Ärger über "Unterstützung" von Taiwan und Tibet: Bush empfängt den Dalai Lama
zuletzt aktualisiert: 23.05.2001 - 06:44Washington (rpo). Trotz der heftigen Proteste aus China will US-Präsident George W. Bush heute den Dalai Lama empfangen. Washington bewertet den Besuch des geistlichen und weltlichen Oberhaupts der Tibeter nicht als politisches Problem: Der Empfang wird als privat charakterisiert.

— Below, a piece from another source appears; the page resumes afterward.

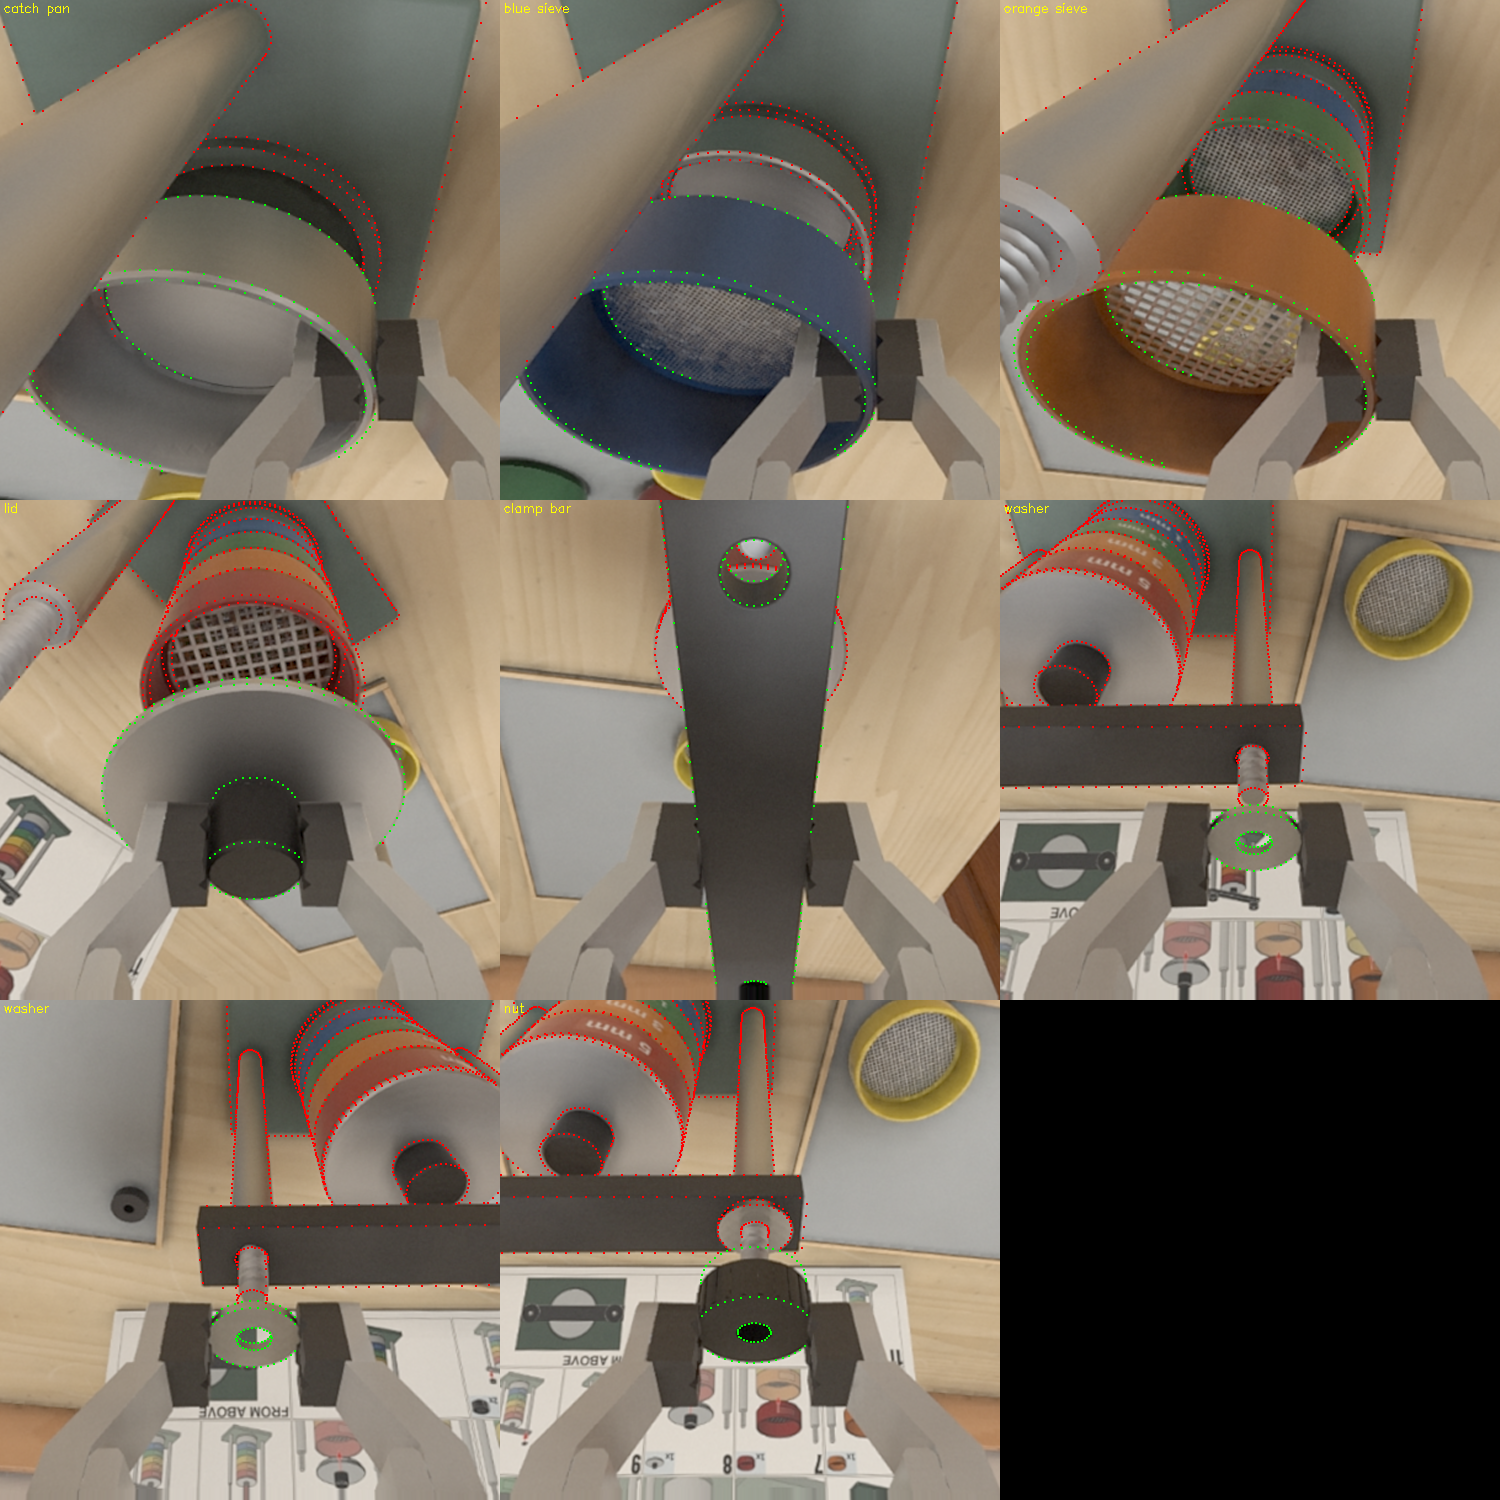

China hatte den geplanten Empfang des Dalai Lamas durch Bush gestern kritisiert. Das Treffen mit Bush fällt auf den 50. Jahrestag der unter Druck erfolgten Unterzeichnung eines Abkommens, das der Unabhängigkeit Tibets von China formell ein Ende setzte. Das werde die chinesisch-amerikanischen Beziehungen "unausweichlich schädigen", beklagte der Sprecher des chinesischen Außenministeriums, Zhu Bangzao, am Dienstag. Gestern war bereits US- Außenminister Colin Powell mit dem Dalai Lama zusammengetroffen.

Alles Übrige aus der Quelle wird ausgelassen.